13. Freud, his age, the success of his career, his critique of other methods, the development of psychoanalysis, his theories and conclusions, his books? The Talking Cure? His scientific method, belief in science? His emphasis on sexuality – as the basis for behaviour? His listening to Jung’s dreams, interpreting them correctly? (The irony of Freud’s continuously smoking cigars, cutting off the tips – and his Jewish background?)
14. Freud and his theories, the emphasis on science, no religious themes, no mysticism? The difference from Jung? Jung and his belief in science, but going beyond, the transcendent, its being judged mysticism?

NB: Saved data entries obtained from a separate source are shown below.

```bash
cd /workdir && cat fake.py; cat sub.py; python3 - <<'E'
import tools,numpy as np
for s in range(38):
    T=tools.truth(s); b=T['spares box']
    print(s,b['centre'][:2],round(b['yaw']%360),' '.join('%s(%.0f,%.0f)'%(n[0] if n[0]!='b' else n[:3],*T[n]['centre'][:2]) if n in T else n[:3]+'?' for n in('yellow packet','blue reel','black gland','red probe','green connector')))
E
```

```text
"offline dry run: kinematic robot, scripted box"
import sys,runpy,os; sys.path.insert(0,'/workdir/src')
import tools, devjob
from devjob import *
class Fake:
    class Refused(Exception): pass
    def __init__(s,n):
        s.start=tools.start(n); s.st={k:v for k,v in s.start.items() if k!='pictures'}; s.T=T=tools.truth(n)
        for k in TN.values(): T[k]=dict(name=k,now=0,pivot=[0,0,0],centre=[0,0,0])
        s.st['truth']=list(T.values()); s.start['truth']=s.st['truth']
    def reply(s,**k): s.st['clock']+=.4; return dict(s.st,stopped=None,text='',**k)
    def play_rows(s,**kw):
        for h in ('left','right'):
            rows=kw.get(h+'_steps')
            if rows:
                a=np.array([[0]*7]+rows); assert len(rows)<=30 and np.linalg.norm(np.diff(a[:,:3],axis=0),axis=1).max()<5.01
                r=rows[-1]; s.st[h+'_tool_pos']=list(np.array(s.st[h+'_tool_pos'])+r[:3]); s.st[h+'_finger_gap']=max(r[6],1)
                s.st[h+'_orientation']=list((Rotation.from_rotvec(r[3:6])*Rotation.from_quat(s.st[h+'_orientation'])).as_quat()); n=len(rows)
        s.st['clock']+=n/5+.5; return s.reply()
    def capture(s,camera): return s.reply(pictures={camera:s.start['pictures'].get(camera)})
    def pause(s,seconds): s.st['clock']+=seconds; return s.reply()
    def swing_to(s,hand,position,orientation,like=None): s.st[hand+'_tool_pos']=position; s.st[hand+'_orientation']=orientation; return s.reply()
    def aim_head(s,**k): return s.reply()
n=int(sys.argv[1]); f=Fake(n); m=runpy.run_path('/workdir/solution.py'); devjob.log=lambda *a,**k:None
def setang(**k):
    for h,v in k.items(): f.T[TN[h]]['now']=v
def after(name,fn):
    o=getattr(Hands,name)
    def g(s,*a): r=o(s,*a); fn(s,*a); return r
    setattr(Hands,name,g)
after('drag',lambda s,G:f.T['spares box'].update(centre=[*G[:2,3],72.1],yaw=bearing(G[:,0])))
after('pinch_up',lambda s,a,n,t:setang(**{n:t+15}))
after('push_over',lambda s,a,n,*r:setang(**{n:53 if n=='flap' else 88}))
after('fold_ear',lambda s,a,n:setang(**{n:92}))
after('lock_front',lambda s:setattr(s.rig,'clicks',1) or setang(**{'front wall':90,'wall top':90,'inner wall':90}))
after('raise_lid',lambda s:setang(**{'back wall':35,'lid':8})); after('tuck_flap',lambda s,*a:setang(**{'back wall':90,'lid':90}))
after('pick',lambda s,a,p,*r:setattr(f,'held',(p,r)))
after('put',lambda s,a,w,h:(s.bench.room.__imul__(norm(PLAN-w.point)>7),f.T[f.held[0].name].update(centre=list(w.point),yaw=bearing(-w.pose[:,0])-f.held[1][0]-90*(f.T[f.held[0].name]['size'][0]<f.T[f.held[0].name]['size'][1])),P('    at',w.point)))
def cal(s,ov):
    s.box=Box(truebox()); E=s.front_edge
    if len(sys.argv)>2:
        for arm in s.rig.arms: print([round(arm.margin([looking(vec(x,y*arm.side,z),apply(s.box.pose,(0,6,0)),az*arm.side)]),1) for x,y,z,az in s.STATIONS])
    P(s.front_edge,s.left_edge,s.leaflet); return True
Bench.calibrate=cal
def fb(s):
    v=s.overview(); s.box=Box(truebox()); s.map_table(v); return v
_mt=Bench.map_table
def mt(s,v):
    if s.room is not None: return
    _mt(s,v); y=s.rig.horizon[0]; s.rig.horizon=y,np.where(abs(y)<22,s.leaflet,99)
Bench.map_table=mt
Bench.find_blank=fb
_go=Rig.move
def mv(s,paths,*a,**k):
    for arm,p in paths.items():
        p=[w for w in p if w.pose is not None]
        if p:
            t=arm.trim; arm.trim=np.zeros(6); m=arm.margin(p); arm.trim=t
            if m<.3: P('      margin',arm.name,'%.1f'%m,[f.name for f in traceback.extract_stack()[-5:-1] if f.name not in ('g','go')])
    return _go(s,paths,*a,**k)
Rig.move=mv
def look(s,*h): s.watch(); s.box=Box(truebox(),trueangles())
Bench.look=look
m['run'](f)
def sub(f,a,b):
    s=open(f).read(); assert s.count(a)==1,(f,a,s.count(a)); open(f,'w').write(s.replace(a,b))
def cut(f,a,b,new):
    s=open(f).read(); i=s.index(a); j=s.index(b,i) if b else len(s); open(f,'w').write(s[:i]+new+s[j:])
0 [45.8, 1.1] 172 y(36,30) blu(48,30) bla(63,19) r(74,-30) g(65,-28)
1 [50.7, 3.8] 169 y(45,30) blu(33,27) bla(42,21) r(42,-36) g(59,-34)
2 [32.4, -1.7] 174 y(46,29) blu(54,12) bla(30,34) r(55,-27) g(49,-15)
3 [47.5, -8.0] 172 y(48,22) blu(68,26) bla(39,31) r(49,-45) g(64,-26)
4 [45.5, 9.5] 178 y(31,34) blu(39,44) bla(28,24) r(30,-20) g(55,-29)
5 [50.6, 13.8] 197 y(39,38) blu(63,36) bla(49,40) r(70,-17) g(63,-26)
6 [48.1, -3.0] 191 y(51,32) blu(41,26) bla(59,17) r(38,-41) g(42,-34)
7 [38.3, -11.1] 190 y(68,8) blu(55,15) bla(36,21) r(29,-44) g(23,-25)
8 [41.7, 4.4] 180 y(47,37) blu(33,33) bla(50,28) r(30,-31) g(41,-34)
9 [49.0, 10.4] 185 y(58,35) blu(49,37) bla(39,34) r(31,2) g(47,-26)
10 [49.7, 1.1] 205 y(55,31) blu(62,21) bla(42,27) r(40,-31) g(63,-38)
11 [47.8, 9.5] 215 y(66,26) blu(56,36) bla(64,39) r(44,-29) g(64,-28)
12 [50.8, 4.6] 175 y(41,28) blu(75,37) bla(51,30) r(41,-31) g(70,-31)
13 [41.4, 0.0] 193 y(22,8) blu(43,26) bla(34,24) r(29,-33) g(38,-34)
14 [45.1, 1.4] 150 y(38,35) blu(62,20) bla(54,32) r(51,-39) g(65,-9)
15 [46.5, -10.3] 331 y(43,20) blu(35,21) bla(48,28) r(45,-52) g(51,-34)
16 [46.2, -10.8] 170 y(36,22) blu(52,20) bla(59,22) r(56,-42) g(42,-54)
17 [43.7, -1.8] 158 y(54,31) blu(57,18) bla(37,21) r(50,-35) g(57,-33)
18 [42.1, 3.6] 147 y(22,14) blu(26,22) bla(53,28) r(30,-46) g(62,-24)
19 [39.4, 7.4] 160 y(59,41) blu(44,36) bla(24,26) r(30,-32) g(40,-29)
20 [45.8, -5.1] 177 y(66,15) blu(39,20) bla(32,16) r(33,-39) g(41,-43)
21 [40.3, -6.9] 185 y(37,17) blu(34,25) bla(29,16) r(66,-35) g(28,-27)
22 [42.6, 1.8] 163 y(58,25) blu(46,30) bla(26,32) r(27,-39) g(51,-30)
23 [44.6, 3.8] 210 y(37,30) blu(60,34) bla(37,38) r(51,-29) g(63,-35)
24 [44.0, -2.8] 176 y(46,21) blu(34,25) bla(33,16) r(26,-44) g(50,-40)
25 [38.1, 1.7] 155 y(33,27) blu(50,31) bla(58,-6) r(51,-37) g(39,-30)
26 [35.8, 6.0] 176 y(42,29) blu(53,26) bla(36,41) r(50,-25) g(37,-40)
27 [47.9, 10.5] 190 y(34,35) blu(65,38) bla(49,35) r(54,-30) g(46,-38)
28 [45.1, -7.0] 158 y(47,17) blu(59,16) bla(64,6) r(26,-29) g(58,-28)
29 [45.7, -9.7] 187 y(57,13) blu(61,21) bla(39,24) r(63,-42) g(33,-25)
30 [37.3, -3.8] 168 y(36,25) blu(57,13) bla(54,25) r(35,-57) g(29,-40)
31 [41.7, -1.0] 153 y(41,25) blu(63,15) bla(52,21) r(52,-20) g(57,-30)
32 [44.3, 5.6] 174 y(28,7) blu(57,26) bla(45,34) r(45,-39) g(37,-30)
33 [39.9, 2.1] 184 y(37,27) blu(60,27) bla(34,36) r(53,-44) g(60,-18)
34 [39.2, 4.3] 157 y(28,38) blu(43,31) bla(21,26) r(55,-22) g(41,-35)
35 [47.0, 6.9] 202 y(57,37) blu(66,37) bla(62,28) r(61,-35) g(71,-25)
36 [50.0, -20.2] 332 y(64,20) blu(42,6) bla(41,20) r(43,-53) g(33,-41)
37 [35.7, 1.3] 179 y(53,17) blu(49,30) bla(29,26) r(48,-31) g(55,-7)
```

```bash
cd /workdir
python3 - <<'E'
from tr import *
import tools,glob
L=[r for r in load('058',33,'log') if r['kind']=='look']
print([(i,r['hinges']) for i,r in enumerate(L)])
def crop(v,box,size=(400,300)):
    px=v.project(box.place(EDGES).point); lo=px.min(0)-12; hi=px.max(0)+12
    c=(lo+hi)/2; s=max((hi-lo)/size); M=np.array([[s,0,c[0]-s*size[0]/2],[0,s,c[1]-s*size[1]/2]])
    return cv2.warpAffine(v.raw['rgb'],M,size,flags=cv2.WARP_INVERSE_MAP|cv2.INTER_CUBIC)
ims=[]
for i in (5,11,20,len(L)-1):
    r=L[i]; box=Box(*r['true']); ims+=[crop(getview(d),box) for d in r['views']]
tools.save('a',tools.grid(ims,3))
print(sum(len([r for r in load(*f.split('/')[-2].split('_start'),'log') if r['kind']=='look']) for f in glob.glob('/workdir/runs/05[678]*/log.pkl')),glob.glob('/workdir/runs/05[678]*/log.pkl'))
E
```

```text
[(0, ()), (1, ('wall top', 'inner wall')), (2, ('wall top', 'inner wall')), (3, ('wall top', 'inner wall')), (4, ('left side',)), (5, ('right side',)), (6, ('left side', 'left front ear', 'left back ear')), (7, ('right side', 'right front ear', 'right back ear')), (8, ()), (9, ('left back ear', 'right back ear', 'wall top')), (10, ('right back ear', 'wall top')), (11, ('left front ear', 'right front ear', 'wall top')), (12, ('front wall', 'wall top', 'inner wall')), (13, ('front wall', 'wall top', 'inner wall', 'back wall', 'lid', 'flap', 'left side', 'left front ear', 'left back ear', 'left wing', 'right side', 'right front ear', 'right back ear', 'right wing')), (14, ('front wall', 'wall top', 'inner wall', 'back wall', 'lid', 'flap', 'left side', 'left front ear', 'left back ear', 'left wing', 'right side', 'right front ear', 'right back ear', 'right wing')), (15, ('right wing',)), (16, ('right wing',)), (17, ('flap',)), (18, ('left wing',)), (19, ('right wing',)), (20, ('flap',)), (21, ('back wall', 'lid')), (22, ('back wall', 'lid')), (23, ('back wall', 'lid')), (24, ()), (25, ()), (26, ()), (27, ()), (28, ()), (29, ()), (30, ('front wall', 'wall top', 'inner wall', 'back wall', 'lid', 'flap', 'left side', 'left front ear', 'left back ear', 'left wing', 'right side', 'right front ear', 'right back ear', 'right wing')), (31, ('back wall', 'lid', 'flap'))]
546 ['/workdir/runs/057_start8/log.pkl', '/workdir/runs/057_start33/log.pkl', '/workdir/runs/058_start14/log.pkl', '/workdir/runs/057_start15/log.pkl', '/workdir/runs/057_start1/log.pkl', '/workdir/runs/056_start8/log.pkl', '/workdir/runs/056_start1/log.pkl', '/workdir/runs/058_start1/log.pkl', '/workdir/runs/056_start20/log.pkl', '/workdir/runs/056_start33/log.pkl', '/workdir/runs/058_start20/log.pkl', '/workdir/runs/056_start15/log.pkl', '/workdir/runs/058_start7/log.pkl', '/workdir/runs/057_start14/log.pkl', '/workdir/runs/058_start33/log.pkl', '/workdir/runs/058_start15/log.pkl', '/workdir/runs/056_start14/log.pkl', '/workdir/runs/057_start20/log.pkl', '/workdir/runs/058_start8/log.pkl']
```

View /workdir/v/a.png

15. Jung and his dreams, their interpretation, his relationship with his wife, wanting to be free, sexually free? The beginning of the affair, his initiative, Sabine’s initiative? The effect on him, passionate, liberating? Sabine and her transference? Jung and his consciously lying to Freud, not wanting to blame himself? The effect of the affair, prolonged, the passion? The decision to break, Sabine’s reaction? Jung not wanting to be her doctor anymore, her paying him the money as a patient? The effect on Sabine?
16. Sabine, the years of studies, bringing her thesis, Jung willing to check it? The emotional tangles? The letters to Freud, Freud not believing Sabine? Sabine demanding that Jung write to Freud and tell the truth? Jung’s apology?
17. Jung’s dreams and his escaping the master? The oedipal background? Freud and Jung going to New York?
18. The frank discussions between the two, the build-up to the break, the letters and their effect? Jung and his plea for a more open approach? Freud remaining stubborn and refusing it?
19. The film, portraits of the two men? Jung not on his pedestal? Freud and his pomposity? Sabine, the success of her studies, the end of the affair, her marriage to a Russian, her return to Russia, her successful work with children and psychology? Her being rounded up with the Jews and being shot at the beginning of World War Two?
20. The film’s helping audiences to understand the different approaches, the origins of their theories, the breakthroughs? Their contribution to 21st century psychology and psychoanalysis?
21. The further information, Freud living for almost another thirty years but exiled from Vienna by the Nazis? Jung living another fifty years and developing his psychology and insights, work on archetypes? Sabine and her success?
22. An example of a film that can explore characters as well as theories?